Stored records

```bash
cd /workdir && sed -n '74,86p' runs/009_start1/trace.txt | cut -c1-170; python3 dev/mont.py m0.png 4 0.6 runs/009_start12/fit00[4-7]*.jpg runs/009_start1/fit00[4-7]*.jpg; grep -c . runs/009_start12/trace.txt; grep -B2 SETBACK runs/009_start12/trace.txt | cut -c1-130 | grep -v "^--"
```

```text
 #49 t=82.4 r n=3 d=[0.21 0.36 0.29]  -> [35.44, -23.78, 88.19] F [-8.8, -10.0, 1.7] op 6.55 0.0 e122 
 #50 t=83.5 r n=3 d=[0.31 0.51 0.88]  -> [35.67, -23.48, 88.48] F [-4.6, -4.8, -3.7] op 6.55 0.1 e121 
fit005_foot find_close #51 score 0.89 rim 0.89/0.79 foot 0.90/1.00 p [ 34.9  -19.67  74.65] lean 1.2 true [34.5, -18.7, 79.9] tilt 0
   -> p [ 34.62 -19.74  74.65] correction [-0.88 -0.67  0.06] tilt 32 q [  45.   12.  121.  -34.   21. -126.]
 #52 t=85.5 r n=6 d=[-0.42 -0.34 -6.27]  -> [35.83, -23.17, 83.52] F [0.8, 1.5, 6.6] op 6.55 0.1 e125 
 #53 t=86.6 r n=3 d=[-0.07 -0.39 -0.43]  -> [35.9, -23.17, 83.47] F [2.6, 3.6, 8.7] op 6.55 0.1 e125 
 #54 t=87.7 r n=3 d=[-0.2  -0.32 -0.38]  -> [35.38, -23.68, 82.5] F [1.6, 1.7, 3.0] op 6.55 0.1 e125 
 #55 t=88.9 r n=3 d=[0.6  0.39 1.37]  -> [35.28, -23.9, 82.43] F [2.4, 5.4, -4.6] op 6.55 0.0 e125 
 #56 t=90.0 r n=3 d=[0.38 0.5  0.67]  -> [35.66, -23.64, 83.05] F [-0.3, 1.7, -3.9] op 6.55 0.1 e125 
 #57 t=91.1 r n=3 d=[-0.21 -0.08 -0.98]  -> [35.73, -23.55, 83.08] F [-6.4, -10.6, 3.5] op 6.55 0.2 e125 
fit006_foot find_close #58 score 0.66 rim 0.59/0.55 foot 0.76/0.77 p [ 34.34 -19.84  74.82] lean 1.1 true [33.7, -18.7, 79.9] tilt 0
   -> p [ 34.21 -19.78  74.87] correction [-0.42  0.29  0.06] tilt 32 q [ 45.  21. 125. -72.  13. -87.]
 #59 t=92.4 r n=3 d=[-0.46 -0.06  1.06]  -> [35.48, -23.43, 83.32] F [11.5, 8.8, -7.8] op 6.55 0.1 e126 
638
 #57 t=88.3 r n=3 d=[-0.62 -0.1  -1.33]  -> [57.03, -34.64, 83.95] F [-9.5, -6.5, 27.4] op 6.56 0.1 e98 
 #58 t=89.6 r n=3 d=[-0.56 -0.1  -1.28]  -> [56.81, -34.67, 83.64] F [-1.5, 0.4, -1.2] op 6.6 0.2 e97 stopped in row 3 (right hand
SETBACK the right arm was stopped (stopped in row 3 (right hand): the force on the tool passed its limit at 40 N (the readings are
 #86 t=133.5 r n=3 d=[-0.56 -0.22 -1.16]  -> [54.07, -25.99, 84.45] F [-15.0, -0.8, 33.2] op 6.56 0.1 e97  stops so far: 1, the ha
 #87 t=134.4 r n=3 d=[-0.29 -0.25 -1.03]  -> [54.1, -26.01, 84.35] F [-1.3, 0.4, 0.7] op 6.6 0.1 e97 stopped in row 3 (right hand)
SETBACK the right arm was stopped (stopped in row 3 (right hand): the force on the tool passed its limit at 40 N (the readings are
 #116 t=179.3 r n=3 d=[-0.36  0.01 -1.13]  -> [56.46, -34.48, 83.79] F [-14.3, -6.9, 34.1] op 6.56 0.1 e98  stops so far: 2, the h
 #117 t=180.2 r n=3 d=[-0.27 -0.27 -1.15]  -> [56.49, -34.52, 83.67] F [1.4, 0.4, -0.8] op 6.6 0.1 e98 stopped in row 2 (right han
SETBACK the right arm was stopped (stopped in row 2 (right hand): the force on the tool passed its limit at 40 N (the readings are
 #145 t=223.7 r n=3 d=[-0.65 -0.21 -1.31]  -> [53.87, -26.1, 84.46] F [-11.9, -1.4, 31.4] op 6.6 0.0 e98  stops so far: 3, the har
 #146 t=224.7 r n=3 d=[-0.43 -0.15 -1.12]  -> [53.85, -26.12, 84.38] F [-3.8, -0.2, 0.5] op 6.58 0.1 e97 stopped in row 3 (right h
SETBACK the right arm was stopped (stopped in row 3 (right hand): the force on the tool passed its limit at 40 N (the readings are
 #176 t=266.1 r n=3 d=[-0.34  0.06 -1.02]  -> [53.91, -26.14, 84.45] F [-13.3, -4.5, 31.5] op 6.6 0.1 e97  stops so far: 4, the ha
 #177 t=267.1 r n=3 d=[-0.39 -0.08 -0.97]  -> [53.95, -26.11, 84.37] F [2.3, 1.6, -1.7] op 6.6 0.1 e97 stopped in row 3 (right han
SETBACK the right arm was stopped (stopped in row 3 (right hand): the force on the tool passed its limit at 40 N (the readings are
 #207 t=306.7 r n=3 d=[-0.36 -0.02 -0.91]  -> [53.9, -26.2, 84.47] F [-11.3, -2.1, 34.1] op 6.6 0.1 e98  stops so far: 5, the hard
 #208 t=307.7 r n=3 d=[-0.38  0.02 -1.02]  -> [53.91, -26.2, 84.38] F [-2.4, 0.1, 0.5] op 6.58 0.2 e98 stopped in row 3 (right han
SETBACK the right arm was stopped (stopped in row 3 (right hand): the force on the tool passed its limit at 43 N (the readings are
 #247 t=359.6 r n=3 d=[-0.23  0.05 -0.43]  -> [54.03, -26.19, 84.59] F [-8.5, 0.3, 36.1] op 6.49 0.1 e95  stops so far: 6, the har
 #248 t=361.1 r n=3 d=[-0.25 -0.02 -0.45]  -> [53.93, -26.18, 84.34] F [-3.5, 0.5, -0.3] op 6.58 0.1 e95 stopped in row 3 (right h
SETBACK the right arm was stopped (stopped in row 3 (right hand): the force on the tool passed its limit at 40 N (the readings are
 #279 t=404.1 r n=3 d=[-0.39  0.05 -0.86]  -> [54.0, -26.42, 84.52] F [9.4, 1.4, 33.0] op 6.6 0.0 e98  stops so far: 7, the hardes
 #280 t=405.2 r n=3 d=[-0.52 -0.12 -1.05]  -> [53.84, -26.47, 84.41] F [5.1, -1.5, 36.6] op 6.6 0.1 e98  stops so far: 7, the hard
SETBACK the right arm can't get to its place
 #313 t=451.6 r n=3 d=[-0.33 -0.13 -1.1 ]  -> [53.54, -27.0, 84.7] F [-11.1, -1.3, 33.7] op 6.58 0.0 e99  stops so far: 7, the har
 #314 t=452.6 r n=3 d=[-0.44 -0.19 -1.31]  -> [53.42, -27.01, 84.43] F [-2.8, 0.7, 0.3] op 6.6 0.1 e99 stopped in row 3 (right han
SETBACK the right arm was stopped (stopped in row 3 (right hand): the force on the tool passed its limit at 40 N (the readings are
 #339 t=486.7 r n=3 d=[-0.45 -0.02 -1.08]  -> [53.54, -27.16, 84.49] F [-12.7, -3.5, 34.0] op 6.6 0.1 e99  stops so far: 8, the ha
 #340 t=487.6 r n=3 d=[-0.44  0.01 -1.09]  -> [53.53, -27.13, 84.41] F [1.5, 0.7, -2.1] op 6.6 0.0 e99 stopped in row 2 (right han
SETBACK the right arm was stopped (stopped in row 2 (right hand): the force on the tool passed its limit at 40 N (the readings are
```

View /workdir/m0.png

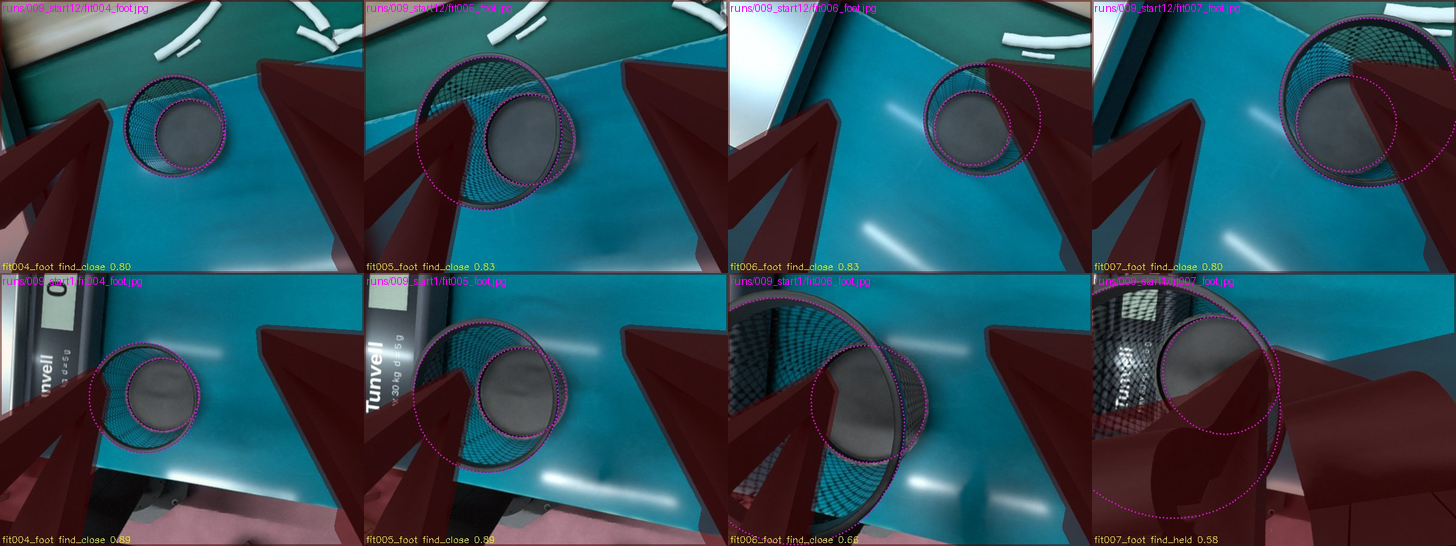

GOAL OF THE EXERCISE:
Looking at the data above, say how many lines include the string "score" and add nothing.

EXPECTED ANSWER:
2